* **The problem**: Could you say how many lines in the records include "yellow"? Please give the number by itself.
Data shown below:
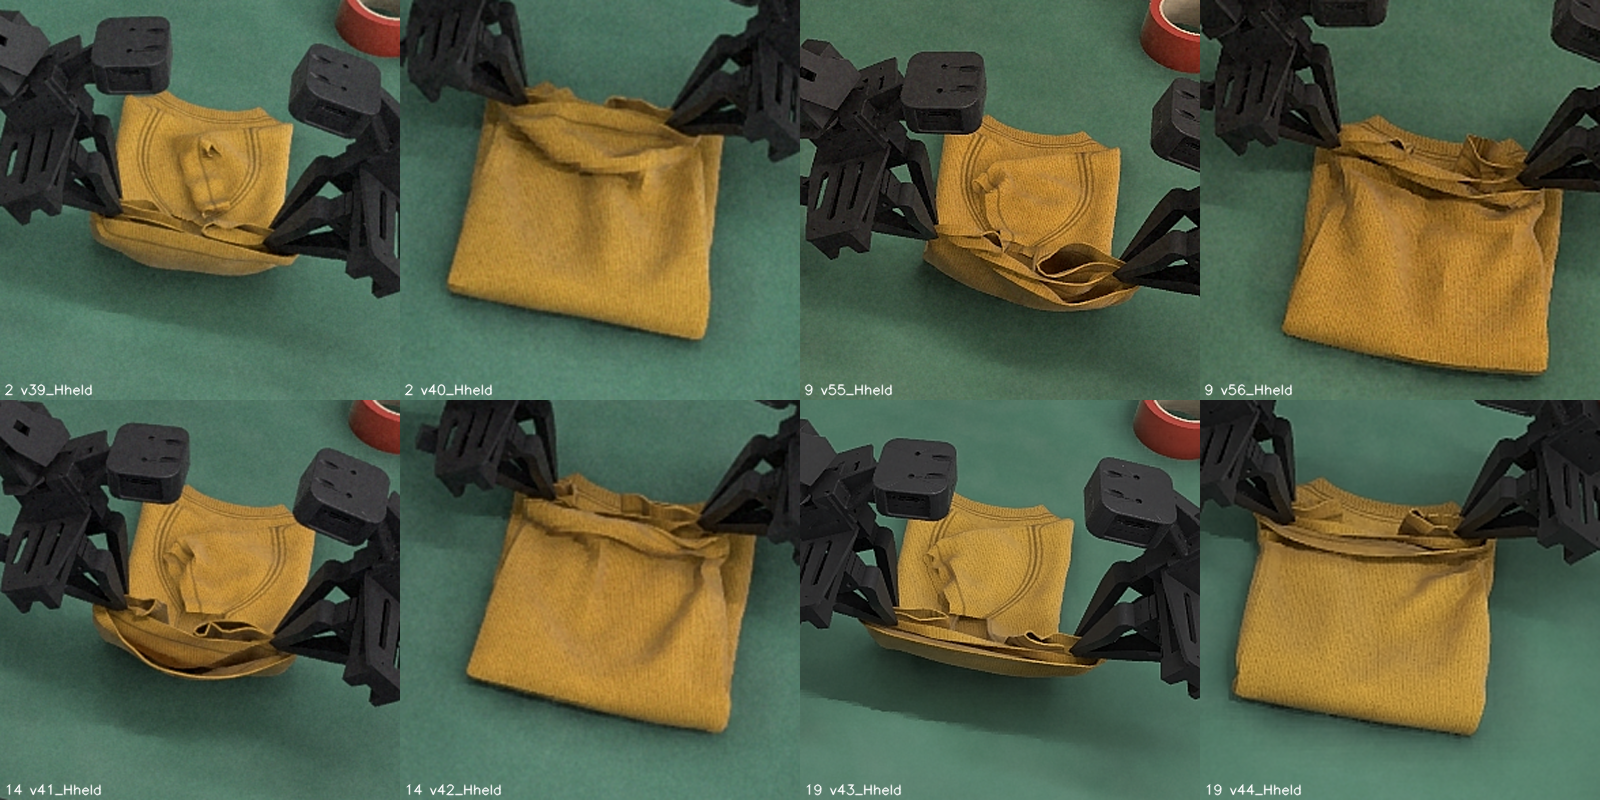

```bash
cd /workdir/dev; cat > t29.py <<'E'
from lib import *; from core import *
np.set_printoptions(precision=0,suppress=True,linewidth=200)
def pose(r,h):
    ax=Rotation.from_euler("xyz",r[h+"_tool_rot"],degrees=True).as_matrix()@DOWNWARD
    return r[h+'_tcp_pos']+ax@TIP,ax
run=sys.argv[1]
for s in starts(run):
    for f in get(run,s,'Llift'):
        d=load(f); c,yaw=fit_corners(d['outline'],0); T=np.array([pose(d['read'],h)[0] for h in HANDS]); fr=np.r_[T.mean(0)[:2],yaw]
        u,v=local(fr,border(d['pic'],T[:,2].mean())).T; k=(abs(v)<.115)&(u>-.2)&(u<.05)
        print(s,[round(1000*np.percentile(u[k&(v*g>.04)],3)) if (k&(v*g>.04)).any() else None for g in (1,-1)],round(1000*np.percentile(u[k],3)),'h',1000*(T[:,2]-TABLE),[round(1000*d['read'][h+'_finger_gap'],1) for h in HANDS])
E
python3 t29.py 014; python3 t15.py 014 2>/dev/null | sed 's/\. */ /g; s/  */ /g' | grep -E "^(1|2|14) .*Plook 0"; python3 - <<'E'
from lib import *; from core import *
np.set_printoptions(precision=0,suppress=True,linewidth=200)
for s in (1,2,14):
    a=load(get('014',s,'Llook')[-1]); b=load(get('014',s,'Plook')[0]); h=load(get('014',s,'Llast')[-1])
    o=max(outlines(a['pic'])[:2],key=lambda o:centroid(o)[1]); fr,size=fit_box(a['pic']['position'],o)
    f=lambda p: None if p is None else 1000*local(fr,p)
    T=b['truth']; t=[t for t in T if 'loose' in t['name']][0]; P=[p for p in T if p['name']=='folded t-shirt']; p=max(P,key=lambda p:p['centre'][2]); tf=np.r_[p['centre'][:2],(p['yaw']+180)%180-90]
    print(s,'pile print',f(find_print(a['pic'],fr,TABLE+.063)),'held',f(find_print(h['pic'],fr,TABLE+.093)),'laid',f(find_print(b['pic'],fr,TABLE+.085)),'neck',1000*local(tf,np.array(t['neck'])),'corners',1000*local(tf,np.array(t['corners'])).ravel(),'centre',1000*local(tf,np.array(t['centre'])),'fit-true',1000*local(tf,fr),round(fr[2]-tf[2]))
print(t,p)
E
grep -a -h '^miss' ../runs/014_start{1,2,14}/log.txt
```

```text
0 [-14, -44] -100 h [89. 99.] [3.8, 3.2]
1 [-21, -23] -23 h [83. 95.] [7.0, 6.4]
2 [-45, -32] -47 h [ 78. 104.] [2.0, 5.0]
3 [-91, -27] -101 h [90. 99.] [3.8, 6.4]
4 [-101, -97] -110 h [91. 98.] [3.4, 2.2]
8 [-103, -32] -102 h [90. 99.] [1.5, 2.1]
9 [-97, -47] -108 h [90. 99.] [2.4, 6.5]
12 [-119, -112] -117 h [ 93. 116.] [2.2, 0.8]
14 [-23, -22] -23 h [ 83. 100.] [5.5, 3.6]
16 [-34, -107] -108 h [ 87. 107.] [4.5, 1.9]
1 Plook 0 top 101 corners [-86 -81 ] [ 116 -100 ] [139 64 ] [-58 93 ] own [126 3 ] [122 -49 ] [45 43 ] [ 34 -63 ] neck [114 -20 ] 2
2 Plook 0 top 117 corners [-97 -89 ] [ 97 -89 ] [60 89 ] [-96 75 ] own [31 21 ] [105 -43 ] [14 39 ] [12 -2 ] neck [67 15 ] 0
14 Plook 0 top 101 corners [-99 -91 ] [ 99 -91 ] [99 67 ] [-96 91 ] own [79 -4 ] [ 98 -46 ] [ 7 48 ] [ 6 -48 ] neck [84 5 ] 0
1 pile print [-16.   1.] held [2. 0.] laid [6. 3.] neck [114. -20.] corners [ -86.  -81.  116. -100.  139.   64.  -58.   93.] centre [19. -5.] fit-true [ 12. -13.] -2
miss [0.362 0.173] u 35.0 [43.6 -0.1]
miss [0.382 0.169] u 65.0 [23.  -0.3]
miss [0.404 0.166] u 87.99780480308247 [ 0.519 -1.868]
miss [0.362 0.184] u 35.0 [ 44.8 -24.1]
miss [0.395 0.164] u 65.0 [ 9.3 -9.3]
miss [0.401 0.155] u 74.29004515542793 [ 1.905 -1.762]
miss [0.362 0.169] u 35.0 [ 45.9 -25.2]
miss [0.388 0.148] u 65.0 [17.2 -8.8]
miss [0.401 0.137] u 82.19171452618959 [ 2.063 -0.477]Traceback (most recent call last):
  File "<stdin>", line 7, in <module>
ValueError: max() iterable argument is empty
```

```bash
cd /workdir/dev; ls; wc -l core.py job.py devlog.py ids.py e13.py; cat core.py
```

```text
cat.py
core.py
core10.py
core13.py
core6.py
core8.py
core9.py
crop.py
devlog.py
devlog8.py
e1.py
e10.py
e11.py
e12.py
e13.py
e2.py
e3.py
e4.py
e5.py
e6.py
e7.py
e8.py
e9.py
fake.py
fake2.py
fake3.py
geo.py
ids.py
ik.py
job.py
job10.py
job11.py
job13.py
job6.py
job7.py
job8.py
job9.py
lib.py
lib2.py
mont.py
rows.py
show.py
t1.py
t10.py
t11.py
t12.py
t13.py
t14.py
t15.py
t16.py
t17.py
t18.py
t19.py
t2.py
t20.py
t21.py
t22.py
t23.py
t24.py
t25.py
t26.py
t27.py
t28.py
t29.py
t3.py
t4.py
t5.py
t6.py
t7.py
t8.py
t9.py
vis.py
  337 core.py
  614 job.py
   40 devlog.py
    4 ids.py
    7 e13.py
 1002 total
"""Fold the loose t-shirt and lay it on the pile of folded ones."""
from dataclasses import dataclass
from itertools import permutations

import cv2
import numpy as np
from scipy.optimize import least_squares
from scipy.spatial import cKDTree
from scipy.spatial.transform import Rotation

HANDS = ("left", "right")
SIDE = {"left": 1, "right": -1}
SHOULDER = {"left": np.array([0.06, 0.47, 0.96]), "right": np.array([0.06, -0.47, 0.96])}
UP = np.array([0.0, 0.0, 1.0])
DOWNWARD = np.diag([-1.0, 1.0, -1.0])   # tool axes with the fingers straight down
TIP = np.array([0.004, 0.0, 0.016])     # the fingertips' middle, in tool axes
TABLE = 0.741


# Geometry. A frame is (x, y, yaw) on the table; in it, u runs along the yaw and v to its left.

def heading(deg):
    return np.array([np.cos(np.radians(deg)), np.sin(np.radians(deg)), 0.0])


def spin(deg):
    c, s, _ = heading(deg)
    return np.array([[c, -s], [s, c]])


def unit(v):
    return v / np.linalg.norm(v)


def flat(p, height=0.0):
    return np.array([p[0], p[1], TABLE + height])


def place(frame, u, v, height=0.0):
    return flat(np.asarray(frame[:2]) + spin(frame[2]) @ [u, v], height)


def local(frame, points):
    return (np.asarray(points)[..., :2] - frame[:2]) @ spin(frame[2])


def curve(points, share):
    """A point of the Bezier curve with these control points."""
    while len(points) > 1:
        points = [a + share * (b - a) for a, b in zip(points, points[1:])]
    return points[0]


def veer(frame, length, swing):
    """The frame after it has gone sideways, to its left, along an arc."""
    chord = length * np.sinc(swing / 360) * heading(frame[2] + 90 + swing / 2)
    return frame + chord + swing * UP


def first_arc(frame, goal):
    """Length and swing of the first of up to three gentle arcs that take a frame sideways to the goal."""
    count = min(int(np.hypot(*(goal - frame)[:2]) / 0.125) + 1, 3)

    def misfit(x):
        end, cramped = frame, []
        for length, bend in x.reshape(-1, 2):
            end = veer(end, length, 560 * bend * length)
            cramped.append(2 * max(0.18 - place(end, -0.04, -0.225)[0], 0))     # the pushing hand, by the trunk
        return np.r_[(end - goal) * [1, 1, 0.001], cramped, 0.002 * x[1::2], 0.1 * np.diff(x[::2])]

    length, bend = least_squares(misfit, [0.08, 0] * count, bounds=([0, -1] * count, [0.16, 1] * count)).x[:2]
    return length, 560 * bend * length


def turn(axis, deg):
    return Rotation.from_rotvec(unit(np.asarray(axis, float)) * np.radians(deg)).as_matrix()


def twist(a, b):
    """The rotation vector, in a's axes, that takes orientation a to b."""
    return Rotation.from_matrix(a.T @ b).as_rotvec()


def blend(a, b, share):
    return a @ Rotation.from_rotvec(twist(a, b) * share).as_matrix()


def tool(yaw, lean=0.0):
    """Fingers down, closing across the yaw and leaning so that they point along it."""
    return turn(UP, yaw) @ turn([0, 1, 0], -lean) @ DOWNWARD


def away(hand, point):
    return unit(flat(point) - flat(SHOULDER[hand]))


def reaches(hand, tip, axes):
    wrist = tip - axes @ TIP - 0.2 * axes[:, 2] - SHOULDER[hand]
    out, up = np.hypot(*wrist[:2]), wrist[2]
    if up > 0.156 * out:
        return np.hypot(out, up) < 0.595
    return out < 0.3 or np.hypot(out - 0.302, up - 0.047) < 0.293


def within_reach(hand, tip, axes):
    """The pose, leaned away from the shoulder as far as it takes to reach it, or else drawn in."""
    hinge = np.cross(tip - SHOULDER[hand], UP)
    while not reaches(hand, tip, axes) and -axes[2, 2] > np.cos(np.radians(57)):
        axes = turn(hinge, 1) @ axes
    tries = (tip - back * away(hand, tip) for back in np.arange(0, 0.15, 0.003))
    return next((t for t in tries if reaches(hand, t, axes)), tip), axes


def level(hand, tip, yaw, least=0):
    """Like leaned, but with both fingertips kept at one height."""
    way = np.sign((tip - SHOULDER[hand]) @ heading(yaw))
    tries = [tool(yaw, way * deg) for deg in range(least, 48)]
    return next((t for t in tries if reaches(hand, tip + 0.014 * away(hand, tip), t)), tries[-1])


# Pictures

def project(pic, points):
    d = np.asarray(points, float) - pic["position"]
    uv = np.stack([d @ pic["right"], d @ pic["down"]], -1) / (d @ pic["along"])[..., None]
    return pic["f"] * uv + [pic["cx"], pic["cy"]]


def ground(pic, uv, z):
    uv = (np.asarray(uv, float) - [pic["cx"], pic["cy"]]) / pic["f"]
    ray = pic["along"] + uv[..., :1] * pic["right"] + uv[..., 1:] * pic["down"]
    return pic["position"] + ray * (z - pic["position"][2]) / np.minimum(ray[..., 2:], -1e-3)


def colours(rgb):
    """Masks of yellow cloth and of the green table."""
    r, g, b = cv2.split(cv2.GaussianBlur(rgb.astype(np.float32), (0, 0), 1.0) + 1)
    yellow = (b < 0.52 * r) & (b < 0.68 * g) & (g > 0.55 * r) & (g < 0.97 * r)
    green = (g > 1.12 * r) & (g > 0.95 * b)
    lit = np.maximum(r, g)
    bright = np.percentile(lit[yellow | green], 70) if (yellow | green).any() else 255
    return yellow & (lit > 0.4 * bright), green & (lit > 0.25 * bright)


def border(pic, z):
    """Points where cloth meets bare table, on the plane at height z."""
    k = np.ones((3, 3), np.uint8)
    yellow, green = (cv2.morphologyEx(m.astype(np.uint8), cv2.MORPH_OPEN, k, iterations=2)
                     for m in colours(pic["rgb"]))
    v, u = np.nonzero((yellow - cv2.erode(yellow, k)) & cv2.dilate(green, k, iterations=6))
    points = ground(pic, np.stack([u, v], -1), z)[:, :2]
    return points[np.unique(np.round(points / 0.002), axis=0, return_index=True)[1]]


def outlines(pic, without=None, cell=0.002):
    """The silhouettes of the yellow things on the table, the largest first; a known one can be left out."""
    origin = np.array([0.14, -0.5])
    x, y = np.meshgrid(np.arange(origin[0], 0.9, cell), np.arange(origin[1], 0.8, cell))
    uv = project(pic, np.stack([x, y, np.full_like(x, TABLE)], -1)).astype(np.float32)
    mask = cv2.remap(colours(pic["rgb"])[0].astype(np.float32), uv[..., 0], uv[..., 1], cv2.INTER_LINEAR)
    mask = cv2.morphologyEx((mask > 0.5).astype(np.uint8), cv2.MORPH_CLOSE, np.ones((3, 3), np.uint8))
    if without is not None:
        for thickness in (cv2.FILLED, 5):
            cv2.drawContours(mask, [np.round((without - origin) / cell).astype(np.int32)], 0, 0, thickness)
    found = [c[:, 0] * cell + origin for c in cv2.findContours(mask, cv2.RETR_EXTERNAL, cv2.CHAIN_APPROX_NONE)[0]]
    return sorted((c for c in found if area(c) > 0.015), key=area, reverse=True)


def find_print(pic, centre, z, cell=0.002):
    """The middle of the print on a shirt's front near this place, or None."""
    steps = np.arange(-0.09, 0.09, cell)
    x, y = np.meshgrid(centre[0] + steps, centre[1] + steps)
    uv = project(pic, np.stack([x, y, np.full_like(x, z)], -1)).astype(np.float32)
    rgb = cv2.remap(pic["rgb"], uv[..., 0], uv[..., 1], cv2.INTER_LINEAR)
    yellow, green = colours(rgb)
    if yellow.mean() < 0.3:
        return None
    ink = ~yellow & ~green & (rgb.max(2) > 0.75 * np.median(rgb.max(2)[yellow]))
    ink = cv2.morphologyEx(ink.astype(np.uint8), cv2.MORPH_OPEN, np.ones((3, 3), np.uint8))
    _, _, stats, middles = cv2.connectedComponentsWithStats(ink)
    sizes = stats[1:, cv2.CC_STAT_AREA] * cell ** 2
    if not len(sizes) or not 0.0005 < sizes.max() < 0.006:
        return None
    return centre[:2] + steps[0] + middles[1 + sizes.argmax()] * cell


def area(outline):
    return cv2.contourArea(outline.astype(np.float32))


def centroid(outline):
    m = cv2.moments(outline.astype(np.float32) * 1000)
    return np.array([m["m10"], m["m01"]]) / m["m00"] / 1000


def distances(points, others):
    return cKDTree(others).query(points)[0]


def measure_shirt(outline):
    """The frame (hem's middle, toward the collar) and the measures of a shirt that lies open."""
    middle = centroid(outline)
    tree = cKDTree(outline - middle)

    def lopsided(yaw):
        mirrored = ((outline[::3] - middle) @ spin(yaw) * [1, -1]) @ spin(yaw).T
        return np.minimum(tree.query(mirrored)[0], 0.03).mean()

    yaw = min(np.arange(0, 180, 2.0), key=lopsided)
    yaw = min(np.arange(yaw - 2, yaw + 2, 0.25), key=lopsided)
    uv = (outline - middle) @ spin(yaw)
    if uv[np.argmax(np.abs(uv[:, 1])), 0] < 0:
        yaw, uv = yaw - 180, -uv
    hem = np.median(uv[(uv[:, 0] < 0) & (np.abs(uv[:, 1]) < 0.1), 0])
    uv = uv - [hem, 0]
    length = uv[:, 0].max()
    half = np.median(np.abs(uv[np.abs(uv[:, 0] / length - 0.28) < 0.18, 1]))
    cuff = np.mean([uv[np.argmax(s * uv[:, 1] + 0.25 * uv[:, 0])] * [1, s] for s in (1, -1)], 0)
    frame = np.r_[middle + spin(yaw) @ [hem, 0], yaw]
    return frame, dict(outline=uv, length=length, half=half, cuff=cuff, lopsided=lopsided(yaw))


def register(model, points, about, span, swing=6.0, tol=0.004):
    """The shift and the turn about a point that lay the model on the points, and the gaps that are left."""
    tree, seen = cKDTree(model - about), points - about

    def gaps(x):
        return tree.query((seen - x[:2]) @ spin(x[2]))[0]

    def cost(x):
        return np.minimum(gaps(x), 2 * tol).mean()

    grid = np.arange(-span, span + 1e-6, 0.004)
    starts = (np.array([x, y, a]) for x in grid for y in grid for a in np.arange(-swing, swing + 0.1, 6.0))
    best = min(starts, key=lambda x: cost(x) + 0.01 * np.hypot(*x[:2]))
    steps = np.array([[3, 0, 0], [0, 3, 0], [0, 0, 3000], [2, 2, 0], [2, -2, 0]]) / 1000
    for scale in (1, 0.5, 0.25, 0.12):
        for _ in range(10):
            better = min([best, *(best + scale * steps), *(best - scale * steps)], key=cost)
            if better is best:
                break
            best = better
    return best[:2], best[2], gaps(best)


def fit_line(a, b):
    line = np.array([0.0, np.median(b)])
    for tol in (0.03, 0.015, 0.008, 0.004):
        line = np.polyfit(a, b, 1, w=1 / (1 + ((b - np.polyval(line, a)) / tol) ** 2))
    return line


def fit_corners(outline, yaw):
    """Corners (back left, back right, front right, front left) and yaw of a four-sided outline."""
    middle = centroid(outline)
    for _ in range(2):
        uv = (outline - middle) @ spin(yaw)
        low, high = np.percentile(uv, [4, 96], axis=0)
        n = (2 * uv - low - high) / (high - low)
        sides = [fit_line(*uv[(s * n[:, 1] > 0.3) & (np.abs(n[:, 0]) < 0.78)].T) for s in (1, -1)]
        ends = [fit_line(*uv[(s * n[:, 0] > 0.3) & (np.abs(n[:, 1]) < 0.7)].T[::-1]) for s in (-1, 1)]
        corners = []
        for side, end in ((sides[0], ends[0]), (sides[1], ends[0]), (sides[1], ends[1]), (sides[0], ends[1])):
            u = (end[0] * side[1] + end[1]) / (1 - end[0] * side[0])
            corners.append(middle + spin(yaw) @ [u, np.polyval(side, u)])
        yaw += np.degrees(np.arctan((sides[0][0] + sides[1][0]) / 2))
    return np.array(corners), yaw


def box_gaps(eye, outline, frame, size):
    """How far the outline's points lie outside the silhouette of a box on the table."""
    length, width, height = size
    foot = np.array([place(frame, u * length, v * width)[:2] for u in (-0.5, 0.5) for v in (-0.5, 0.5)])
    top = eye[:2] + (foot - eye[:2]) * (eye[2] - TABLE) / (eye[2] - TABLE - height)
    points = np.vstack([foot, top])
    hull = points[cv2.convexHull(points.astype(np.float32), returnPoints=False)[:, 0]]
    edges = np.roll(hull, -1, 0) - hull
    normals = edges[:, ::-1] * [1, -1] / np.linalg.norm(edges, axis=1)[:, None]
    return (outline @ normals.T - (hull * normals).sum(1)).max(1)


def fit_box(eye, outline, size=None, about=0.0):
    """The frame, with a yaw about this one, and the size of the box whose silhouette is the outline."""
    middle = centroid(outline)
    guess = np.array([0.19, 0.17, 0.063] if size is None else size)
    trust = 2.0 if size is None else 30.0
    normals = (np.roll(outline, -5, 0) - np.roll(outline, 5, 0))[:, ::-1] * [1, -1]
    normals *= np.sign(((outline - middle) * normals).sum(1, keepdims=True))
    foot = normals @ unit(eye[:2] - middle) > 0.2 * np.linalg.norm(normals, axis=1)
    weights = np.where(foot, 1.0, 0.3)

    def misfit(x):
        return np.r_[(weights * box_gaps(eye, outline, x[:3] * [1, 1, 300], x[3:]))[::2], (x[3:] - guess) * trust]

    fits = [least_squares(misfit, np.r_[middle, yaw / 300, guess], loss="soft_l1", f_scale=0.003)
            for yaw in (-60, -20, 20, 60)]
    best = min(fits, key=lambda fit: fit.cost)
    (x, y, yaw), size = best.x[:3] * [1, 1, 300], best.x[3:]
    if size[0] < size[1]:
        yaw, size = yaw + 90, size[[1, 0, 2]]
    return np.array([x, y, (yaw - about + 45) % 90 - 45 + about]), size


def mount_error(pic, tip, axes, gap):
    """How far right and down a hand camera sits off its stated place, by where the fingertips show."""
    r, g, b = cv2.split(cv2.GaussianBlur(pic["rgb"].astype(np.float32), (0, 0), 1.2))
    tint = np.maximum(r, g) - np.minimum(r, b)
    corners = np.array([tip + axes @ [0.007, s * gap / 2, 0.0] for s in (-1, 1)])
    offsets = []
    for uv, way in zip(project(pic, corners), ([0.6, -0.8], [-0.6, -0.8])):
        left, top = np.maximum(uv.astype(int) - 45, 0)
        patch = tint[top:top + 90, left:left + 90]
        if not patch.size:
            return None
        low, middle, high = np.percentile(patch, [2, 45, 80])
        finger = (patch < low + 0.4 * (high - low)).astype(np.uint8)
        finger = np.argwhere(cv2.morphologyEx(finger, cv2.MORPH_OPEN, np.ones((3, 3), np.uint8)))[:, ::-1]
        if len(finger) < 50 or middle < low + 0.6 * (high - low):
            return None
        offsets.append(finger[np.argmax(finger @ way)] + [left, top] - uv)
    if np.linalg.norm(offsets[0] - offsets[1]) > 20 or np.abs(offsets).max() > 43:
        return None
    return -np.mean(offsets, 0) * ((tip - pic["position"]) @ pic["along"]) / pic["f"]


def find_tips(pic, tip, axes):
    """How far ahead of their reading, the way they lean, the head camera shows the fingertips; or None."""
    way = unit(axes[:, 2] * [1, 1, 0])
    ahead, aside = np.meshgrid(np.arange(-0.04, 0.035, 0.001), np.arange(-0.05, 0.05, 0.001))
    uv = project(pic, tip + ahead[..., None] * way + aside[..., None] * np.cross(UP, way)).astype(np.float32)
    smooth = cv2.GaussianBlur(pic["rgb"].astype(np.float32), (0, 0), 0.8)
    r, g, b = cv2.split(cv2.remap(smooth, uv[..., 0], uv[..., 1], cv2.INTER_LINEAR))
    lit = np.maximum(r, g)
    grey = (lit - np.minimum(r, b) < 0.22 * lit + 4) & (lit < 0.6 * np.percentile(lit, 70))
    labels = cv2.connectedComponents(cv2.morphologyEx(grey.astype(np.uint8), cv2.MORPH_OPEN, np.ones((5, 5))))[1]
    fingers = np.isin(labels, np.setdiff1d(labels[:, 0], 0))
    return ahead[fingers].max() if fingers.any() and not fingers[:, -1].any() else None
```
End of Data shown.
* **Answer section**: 10